Personal information
- Born: May 16, 2002 (age 24) Halifax, Nova Scotia, Canada

Sport
- Country: Canada
- Sport: Canoe sprint

Medal record
Women's canoe sprint
Representing Canada
Olympic Games
| Bronze medal – third place | 2024 Paris | C-2 500 m |
World Championships
| Gold medal – first place | 2022 Dartmouth | C-4 500 m |
| Bronze medal – third place | 2023 Duisburg | C-2 500 m |
| Bronze medal – third place | 2023 Duisburg | C-4 500 m |
| Bronze medal – third place | 2026 Poznań | C-4 500 m |
Pan American Games
| Gold medal – first place | 2023 Santiago | C-2 500 m |

= Sloan MacKenzie =

Canadian canoeist (born 2002)

Sloan MacKenzie (born May 16, 2002) is a Canadian sprint canoeist. MacKenzie is a bronze Olympic medalist in women's C-2 500 metres event and also multiple time World Championships medallist.

==Career==
At the 2022 Canada Summer Games in the Niagara Region, MacKenzie won four gold medals competing for Nova Scotia.

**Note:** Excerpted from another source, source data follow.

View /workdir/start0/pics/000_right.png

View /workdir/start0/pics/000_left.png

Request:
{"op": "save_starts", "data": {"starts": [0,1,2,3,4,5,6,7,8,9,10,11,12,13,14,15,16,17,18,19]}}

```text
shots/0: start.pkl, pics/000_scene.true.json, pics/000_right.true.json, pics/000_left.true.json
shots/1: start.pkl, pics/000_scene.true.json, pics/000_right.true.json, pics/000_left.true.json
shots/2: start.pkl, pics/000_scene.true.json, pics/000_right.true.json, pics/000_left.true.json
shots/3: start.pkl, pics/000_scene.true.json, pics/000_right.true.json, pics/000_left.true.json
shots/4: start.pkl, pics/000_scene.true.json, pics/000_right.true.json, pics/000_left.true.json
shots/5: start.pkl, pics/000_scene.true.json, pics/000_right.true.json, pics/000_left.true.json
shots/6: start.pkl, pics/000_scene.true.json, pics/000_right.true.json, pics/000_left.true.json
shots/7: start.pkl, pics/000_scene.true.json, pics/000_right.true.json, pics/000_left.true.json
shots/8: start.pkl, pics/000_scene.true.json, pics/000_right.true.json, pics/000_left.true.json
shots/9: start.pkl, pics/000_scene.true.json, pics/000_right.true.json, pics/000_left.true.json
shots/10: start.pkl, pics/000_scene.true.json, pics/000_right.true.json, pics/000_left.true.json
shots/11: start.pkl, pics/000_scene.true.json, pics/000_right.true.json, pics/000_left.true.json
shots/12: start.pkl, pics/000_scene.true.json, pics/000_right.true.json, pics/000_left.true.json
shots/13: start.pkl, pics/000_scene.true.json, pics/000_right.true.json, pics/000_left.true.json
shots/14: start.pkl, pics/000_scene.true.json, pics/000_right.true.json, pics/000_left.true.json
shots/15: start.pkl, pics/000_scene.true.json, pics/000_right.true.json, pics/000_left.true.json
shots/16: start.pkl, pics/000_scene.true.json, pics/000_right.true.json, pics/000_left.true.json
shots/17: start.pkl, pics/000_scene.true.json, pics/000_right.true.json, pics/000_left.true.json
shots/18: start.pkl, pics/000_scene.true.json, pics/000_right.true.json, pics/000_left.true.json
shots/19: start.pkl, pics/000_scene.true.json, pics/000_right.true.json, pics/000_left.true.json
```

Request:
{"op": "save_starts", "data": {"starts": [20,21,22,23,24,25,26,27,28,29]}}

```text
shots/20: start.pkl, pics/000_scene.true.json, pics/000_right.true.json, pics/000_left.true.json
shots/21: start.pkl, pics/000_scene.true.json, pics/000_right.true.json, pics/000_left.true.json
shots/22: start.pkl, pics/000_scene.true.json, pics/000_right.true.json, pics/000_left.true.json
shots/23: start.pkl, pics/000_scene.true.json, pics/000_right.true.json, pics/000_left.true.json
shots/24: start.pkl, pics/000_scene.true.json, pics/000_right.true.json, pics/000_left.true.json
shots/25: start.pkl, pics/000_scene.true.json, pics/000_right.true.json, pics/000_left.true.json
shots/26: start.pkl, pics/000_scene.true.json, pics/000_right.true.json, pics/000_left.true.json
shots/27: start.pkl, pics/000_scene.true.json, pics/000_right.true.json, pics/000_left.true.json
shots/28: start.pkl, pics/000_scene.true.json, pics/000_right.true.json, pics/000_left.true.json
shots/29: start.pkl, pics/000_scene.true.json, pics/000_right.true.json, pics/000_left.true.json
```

MacKenzie made her senior team debut in 2022, and went onto win the gold medal in the C-4 500 m at the 2022 ICF Canoe Sprint World Championships. This followed by two bronze medals at the 2023 ICF Canoe Sprint World Championships.

In September 2023, MacKenzie was named to Canada's 2023 Pan American Games team. MacKenzie would go onto win the gold medal with partner Katie Vincent in the C-2 500 m event.

In June 2024, MacKenzie was named to Canada's 2024 Summer Olympics team.